У наших молодцов еще были в карманах масленичные гостинцы – чучхела, алани, груши, яблоки, пшат, сушеные фрукты, – они достали их и роздали детям. Те вытаращили глаза: в их стороне таких дивных вещей не бывало.
– На что наши орехи да кизил вкусны, а это еще вкусней! – говорили они друг другу и с удовольствием уплетали гостинцы.
– У нас только мацун да масло, сливки да мед – мы их так налопались, что у нас уже рты и животы ими пропахли. Будь такой, родная наша сторона, чтоб в тебе тоже такие вещи водились. А от наших кур да коров – какое удовольствие? – сказали они и весело выбежали показать и соседским ребятишкам невиданное угощение.
В мгновение ока вся ода набилась ребятами. Каждый подталкивал другого, чтоб шел вперед и просил фруктов. Как только кто-нибудь из гостей двигал рукой, – не было конца разным шуткам. Долго еще развлекали они гостей.
Хозяин несколько раз пытался кое о чем расспросить, но молодые люди всякий раз прикладывали палец к губам и отмалчивались. Было понятно – тут что-то есть.
Прошло несколько часов. Сошлось все село, все собрались вокруг них. Входили – шапка на голове, бурка на плечах, чубук во рту либо в руке, кисет с тютюном или кинжал за поясом, в тонкой шерстяной чухе, в шалварах с засунутыми в голенища концами, с плотно сидящими на ноге трехами, – что ни мужчина, то гора. Кто стар, кто мал, о том не спрашивали. А кланяться и вовсе не было в обычае. Вошедший просто говорил: «Доброе утре» или «Господи, помилуй» – и садился.
А люди молодые – лет двадцати-тридцати – выстроились, одни возле столба, другие у стены и, шушукаясь между собою, глядели то на самих гостей, то на их оружие и доспехи; если ж кто-нибудь из гостей желал чего, все сразу бросались, головами стукались, чтоб только исполнить желание тех, кто в этот день их господину был господином.
Домашние ребята тоже пришли, – кто подметал в хлеву, кто чистил лошадей, кто приносил сена и соломы, кто вел скотину на водопой, кто подносил огонь для чубука, – каждый рад был что-нибудь сделать, чем-нибудь угодить старшим и гостям.

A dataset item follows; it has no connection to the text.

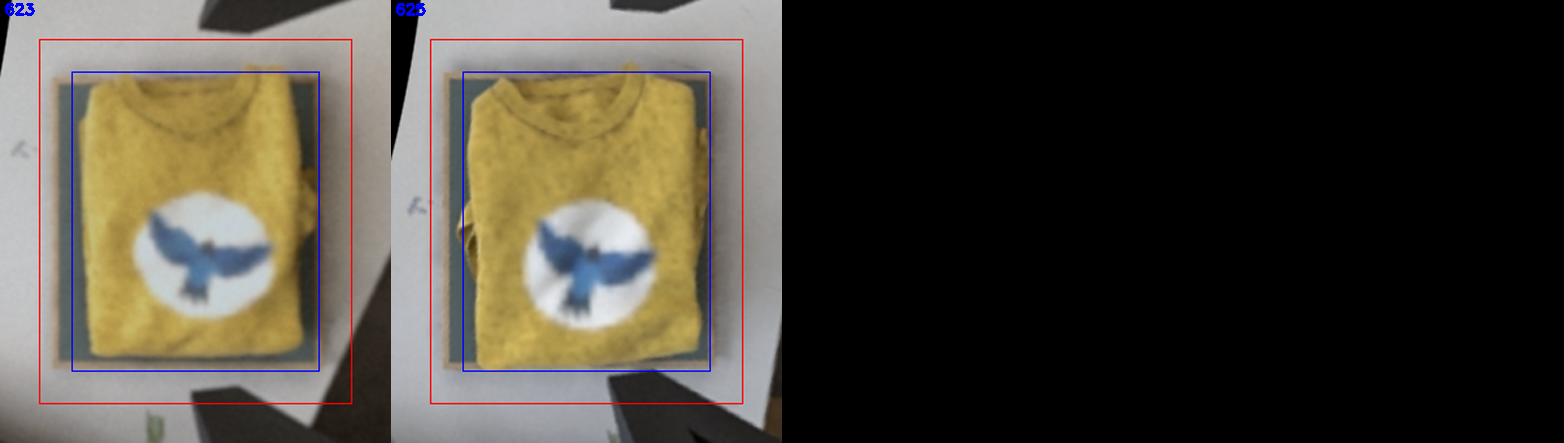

А гости тем временем, сняв оружие и доспехи и повесив их на стену, сидели, поджав ноги, и занимались беседой. О конях стыдно было даже спрашивать, – они отлично знали, что за их конями будут лучше ухаживать, чем за ними самими.
Едва занялся день, многие вернулись с поля, яркий снег слепил им глаза, и долго они не могли различить приезжих – кто они такие. Да и в саку не было света – один небольшой ердык. Но кто бы они ни были, лишь бы приехали к добру, – тогда все равно будут их на руках, на голове носить, целый год в доме кормить-поить и оказывать всяческий почет.
Как только стало на дворе светлее и глаза их начали видеть, они разобрали, кто такие были приезжие, и опомнились:
– Здравствуй, здравствуй, наш Агаси! Здравствуй!.. – закричали со всех сторон.